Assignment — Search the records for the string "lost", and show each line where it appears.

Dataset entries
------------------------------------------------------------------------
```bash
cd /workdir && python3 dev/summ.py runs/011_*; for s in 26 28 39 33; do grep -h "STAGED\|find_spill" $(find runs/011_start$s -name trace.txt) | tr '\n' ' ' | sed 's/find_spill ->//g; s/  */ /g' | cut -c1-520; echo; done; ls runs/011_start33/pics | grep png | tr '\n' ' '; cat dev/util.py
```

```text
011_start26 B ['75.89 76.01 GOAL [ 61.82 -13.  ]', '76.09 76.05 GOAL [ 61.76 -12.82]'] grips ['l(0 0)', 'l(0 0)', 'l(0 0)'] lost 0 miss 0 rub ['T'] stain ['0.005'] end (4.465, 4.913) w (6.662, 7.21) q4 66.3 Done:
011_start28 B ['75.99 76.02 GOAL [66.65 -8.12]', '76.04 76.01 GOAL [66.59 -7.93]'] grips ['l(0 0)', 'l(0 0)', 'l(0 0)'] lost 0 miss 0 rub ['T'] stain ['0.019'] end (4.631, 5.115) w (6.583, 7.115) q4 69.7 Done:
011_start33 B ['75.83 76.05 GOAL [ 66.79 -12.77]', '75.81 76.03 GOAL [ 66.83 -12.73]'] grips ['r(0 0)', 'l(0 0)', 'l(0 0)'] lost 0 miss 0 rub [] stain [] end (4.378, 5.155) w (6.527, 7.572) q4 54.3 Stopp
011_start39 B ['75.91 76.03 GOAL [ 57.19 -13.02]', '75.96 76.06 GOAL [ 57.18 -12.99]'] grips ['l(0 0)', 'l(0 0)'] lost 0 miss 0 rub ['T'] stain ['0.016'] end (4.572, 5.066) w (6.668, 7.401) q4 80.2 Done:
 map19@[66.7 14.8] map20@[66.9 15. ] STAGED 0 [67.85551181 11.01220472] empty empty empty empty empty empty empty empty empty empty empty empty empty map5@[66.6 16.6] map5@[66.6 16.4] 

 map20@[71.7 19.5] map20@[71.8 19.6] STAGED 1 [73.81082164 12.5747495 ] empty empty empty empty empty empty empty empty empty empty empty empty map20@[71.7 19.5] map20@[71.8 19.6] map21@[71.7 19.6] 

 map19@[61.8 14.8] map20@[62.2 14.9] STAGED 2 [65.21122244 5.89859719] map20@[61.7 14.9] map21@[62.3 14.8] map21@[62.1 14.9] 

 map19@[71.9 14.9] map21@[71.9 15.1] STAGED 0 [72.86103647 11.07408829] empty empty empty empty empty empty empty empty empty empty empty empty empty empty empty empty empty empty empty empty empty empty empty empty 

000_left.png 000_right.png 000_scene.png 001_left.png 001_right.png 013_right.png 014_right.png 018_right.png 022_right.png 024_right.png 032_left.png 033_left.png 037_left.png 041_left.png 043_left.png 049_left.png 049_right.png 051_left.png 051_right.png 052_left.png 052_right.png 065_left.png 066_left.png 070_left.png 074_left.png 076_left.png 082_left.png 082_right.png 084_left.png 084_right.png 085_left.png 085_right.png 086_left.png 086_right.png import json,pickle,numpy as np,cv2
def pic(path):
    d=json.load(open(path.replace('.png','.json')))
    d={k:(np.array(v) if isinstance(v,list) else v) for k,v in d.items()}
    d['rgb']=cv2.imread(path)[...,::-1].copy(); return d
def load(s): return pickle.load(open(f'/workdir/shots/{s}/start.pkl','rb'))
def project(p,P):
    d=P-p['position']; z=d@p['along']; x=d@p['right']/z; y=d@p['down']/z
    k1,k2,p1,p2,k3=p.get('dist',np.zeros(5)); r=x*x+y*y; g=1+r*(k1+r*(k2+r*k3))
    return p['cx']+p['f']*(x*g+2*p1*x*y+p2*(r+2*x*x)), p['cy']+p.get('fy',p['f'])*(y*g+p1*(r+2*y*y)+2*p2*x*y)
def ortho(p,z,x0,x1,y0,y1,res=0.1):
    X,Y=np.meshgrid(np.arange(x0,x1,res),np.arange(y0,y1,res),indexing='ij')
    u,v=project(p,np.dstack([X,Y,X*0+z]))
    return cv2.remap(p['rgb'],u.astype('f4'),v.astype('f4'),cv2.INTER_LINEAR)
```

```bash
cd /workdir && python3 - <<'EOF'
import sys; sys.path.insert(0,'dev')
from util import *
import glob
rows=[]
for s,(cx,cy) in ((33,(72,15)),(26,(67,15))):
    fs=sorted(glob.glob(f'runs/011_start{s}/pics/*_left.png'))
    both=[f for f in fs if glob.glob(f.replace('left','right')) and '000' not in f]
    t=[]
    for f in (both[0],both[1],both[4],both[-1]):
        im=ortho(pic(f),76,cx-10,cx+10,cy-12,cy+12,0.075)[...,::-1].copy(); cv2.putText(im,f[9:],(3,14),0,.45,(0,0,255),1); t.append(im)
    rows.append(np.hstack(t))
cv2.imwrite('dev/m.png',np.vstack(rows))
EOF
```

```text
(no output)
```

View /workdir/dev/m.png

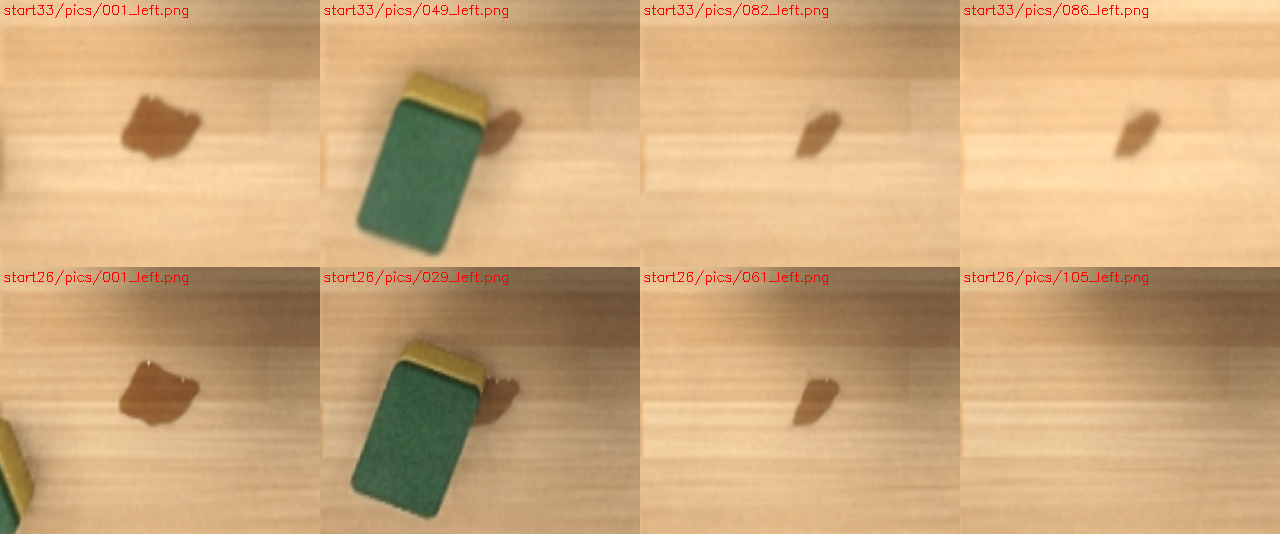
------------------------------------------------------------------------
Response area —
011_start26 B ['75.89 76.01 GOAL [ 61.82 -13.  ]', '76.09 76.05 GOAL [ 61.76 -12.82]'] grips ['l(0 0)', 'l(0 0)', 'l(0 0)'] lost 0 miss 0 rub ['T'] stain ['0.005'] end (4.465, 4.913) w (6.662, 7.21) q4 66.3 Done:
011_start28 B ['75.99 76.02 GOAL [66.65 -8.12]', '76.04 76.01 GOAL [66.59 -7.93]'] grips ['l(0 0)', 'l(0 0)', 'l(0 0)'] lost 0 miss 0 rub ['T'] stain ['0.019'] end (4.631, 5.115) w (6.583, 7.115) q4 69.7 Done:
011_start33 B ['75.83 76.05 GOAL [ 66.79 -12.77]', '75.81 76.03 GOAL [ 66.83 -12.73]'] grips ['r(0 0)', 'l(0 0)', 'l(0 0)'] lost 0 miss 0 rub [] stain [] end (4.378, 5.155) w (6.527, 7.572) q4 54.3 Stopp
011_start39 B ['75.91 76.03 GOAL [ 57.19 -13.02]', '75.96 76.06 GOAL [ 57.18 -12.99]'] grips ['l(0 0)', 'l(0 0)'] lost 0 miss 0 rub ['T'] stain ['0.016'] end (4.572, 5.066) w (6.668, 7.401) q4 80.2 Done:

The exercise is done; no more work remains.